Неужели, чтобы заставить меня вспомнить

о милосердии моей бедной мамочки?

Как бы то ни было… Мой любимый Джаниб,

сегодня я предлагаю тебе моё самое красивое

произведение. Я посвящаю тебе эту рукопись».

Господин Ахмет Сюхран сказал:

— Тогда мне было только двадцать лет.

Мой отец, занимающий высокий пост на телеграфе и почте в Незарете, не смог перенести моей расточительности, распутства и позора. Моя мама посовещалась с семьёй, состоящей из моей старой тёти и бабушки. Все они единодушно решили отправить меня в провинцию. Инспектор в вилайете (области) Янья был одним из людей моего отца. Я собирался поехать в городок того вилайета и работать там телеграфистом. Чтобы образумился. Про это моя мама сказала очень мягким голосом:

— Ты очень ослаб… Что-нибудь похожее на перемену климата… И страну увидишь, и себя приведёшь в порядок. И опять же развитие…

В начале, по мере её напева о моей подготовке к отъезду, я недоумевал:

— Я не уеду, это невозможно.

Как только я возражал, моя мама начинала рассказывать о моём ужасном поведении, которое было следствием моего последнего проступка у отца. С довольно большим количеством клятв она обещала, что я обязательно вернусь назад через несколько месяцев, и что она будет просить отца об этом.

Я был недоволен, но, вероятно, у меня было желание увидеть те края, и я сказал:

— Ладно, однако, больше трёх месяцев я не останусь…

Щедрые деньги на дорожные издержки… Зарплата четыреста пятьдесят курушей… Это хорошо!

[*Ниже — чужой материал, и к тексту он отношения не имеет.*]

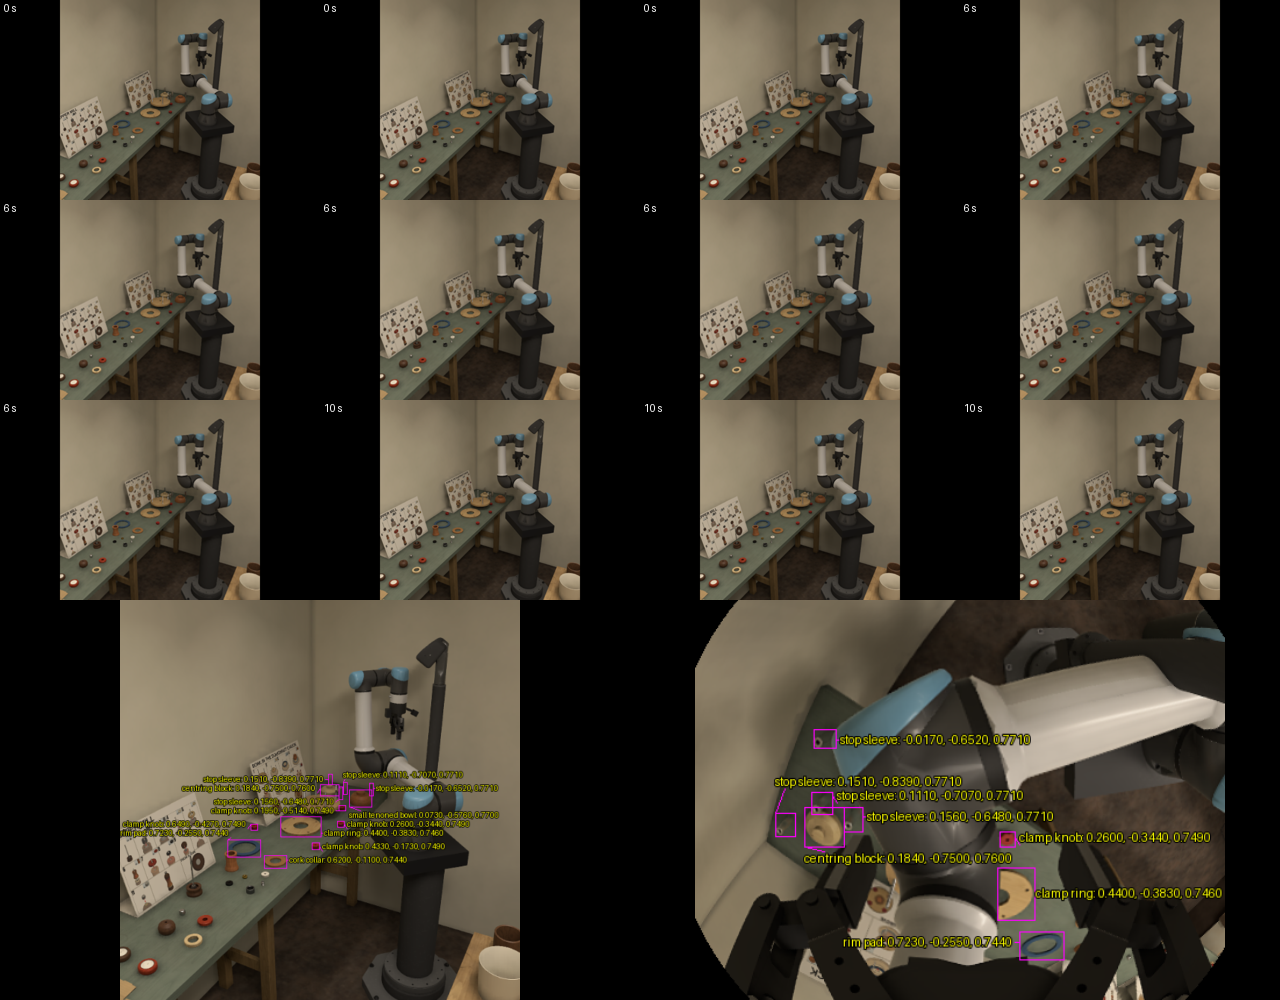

Однако трёхмесячная разлука с любимым и приятным Стамбулом… Пять лет исполнилось, как я не покидал Стамбул. Я привык к нему, как к своему рождению, взрослению и как к своей родине. Но для каждого человека, готов свой вид утешения. Вспоминая пейзажи и развлечения в портовых городах, в которые мы заходили, возвращаясь из Гирита, места последней службы моего отца, я думал:

— Теперь я хорошо проведу время.

В то время я был ещё молодым парнем.

С этими соображениями я впал в сладкие мечты. Да, сначала Бейрут, потом Пире… Атина… Совершив вояж из Моры в Превезе, оттуда в Янью, а уже оттуда я собирался уехать в местный городок, где будет моя служба. Хорошего путешествия!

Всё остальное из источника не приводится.